In some ways, Jackie is Levi’s most traditional score so far. When talking about the process, they proffer a notion (not entirely seriously) of “method composing”. Endlessly googling pictures of Kennedy Onassis on the internet, they try to create the kind of music they imagined the First Lady would like. This is typical of Levi’s approach to composing for the cinema by drawing from anywhere but film scores. From Bosch to Mr Blobby, ideas plucked from art or pop culture tend to resonate more deeply for Levi than conventional film scores and aren’t freighted with the same anxiety of influence. That’s probably a good thing because the answers, it turns out, are already there in the film.
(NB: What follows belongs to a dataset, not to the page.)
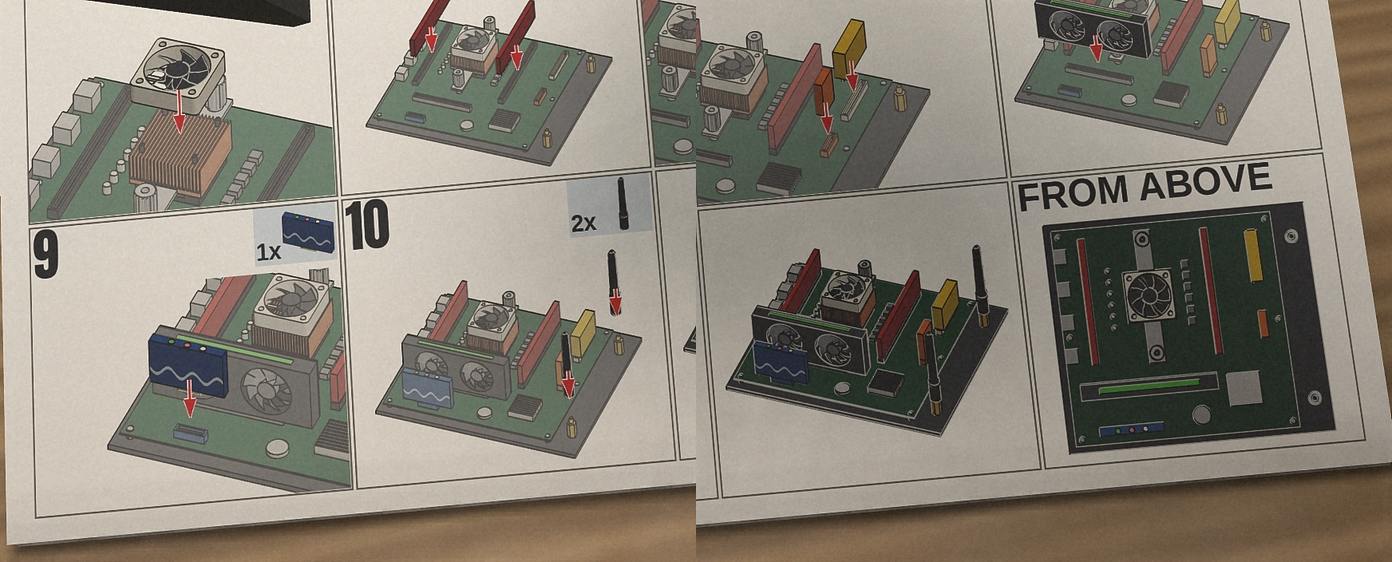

Often compared to Krzysztof Penderecki and György Ligeti, who both feature on Stanley Kubrick’s soundtracks, Levi’s distinctive take on contemporary classical has been hailed as otherworldly. But it couldn’t be more rooted in the elemental sounds of everyday life and the moment-by-moment reactions of characters. In Under the Skin, Zola and Jackie, Levi burrows into the heads of off-colour, off-kilter women who are stuck in a fog of confusion, pill-popping and grief. One of their signature sounds – the turpentine-smooth, slightly sinister slide of glissando strings – captures this sudden descent into the subconscious by slithering between different emotional registers. If I had to try to characterise Levi’s distinctive approach to film sound, I might find it in this rising and sinking of pitch: a drilling down, deep into the unknown.